Deputy Caoimhghín Ó Caoláin reports back to Lagan Brick workers during negotiations over redundancy packages

“Whatever the future holds for the closed Lagan Brick plant at Kingscourt, I hope that the former workforce would be given most favourable consideration in the event that this plant reopens under whatever management.”

LAGAN BRICK workers have thanked Sinn Féin after the party’s all-Ireland intervention helped to end one of the longest running industrial disputes in recent Irish history. 

Workers at the Lagan Brick manufacturing plant in Kingscourt, County Cavan, had been engaged in a round-the-clock protest at the premises following an announcement on 15 December 2011 that the company had closed. The 25 staff members were told of the closure just hours before it happened and the company refused to pay reasonable redundancy terms.

Workers voted to end their protest action — which had lasted 272 days — and accepted a negotiated settlement on 13 September 2012 brokered by Sinn Féin. The details of the agreement are confidential.

In a statement following the announcement, the workers said:

“We thank Sinn Féin TD Caoimhghín Ó Caoláin and Fine Gael Minister of State Shane McEntee for their help in bringing this dispute to an end.
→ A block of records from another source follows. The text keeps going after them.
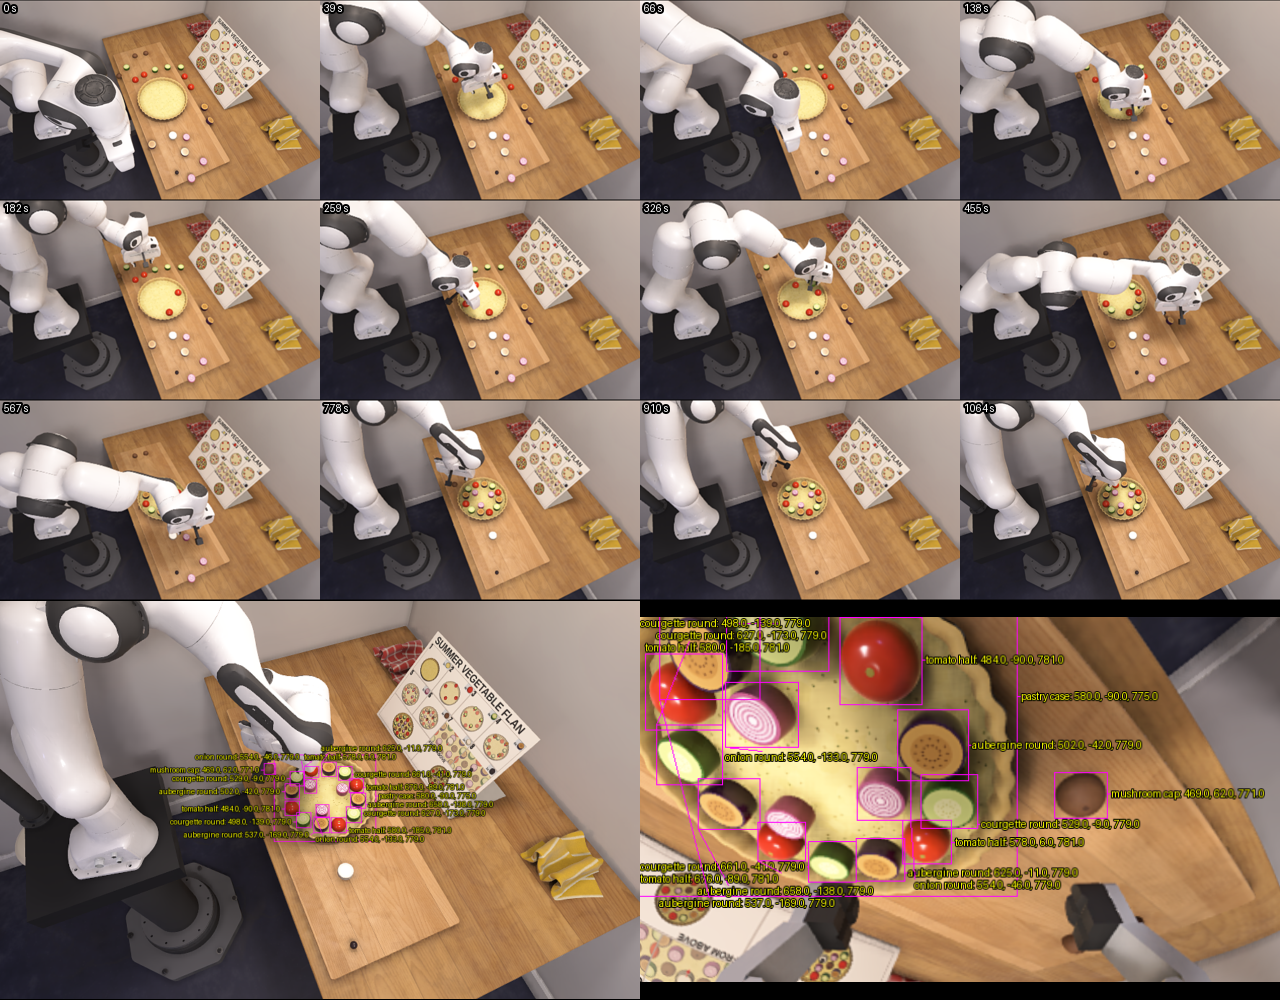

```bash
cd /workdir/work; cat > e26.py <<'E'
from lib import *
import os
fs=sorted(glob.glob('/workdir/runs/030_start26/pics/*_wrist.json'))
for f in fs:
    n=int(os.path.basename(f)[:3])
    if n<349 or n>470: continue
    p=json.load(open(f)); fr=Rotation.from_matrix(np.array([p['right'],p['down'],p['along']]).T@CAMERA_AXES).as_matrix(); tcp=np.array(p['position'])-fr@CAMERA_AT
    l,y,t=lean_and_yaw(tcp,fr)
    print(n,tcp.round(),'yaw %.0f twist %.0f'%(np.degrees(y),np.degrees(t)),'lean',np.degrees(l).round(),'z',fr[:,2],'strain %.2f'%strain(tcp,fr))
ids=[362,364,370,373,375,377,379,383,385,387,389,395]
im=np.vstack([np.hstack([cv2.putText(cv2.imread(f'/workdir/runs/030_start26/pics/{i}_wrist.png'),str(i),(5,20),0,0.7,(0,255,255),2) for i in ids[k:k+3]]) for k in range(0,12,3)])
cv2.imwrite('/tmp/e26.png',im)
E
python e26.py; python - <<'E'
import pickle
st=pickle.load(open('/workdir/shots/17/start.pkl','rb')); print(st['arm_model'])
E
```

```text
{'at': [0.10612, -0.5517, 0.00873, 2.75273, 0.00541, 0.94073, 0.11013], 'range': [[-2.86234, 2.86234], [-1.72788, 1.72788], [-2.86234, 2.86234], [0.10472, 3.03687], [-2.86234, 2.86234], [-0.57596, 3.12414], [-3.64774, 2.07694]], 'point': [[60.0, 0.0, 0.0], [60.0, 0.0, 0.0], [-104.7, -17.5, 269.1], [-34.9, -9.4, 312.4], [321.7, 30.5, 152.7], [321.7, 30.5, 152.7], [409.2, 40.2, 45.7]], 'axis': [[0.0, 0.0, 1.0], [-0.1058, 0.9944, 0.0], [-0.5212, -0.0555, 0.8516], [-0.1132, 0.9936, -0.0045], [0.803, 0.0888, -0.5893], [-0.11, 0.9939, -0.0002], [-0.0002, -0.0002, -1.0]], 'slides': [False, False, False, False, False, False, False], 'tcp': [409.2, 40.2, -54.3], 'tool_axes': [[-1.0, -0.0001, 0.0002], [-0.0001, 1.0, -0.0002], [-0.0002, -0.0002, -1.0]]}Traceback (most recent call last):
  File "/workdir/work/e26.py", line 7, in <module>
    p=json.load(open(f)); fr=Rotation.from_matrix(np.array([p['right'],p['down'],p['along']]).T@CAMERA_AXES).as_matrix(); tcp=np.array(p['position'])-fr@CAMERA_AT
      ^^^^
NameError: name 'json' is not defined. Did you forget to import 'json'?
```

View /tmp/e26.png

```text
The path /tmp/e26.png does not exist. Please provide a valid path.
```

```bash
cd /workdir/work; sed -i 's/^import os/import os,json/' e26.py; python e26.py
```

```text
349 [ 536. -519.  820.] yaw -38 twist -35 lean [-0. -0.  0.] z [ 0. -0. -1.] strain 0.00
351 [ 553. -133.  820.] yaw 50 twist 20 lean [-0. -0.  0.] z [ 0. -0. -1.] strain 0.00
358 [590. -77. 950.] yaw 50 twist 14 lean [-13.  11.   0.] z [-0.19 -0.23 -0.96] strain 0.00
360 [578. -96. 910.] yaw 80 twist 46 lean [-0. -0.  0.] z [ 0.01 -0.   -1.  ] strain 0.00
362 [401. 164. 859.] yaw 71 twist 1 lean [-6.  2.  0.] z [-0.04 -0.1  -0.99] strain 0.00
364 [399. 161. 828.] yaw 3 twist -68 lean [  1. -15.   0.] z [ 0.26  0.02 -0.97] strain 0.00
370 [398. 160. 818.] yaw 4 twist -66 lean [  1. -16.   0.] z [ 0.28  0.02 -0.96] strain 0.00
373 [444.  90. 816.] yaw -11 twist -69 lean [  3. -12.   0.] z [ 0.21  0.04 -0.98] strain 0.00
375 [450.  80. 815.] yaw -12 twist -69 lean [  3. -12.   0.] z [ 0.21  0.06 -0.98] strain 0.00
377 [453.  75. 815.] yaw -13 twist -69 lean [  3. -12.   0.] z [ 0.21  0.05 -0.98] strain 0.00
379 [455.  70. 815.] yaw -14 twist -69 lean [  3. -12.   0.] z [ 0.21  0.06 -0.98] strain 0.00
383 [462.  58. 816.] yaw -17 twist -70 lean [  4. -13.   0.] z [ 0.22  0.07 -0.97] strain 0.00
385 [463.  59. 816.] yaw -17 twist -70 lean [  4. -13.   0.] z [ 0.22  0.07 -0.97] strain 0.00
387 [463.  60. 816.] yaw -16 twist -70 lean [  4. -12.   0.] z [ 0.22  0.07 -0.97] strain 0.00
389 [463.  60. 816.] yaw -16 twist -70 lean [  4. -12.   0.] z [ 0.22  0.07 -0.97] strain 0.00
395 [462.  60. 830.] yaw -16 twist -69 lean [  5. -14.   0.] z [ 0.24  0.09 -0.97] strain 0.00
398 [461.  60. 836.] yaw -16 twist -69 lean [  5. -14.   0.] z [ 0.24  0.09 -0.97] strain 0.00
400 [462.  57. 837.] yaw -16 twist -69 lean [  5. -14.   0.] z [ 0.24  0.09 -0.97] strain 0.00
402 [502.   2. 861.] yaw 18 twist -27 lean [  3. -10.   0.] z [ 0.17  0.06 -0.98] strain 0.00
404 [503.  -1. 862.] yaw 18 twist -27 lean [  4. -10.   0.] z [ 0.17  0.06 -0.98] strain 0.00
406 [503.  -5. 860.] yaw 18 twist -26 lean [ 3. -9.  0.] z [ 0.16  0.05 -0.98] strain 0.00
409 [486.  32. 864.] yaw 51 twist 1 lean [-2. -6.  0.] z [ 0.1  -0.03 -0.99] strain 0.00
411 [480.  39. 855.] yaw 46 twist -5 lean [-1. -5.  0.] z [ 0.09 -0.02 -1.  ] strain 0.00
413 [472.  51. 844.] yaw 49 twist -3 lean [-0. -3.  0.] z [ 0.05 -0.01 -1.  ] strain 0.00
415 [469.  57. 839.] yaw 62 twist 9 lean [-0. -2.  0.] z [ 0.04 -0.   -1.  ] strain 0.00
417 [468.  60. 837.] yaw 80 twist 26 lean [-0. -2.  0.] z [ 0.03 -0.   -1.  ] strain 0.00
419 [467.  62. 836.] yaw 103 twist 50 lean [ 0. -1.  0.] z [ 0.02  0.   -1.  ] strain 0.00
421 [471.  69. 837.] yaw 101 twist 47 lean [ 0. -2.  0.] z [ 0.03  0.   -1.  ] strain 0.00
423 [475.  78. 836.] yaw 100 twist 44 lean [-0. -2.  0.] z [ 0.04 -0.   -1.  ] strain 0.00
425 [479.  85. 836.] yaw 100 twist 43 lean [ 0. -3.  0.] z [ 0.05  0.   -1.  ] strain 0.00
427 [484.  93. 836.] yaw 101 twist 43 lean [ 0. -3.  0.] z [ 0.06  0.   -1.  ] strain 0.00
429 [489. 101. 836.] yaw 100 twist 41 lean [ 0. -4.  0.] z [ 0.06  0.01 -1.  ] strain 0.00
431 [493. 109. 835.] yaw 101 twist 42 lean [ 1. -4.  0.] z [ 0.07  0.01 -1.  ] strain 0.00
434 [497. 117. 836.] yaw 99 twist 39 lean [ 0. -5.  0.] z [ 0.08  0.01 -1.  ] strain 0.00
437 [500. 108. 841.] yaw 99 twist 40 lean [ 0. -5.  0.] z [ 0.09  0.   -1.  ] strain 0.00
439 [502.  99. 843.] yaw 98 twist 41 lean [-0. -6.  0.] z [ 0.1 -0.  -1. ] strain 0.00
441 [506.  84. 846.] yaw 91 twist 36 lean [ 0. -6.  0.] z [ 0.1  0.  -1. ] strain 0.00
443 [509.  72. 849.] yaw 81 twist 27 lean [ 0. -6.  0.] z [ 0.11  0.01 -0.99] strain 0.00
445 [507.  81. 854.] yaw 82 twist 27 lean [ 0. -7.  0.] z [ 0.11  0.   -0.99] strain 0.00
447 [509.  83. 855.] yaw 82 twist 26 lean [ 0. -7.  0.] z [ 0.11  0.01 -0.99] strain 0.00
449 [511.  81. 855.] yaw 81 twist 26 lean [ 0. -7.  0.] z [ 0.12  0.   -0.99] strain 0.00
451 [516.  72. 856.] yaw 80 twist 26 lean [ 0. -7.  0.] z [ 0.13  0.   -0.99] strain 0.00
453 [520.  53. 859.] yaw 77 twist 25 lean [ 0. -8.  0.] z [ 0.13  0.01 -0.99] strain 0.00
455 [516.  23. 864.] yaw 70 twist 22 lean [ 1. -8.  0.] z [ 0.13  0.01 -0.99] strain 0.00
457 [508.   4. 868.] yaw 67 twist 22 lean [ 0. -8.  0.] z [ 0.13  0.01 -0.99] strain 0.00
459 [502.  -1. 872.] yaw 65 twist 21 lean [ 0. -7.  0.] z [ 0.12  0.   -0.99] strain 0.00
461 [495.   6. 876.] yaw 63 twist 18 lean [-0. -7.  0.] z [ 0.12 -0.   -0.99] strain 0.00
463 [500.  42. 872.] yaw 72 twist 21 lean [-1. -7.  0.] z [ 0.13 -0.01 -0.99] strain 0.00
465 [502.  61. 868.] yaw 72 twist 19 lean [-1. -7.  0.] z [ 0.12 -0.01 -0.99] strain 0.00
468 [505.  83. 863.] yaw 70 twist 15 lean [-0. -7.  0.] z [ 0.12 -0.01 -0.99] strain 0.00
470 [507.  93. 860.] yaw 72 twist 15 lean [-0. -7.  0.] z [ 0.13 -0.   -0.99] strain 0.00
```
Our thanks too to Gerry Adams TD and [Sinn Féin] Belfast City Councillor Jim McVeigh, whose intervention last week, along with Deputy Ó Caoláin, led to this welcome settlement.”

SIPTU Organiser John Regan described the settlement as “a fair and reasonable” deal which would allow workers get back to a normal life.

Caoimhghín Ó Caoláin said:

“Whatever the future holds for the closed Lagan Brick plant at Kingscourt, I hope that the former workforce would be given most favourable consideration in the event that this plant reopens under whatever management.”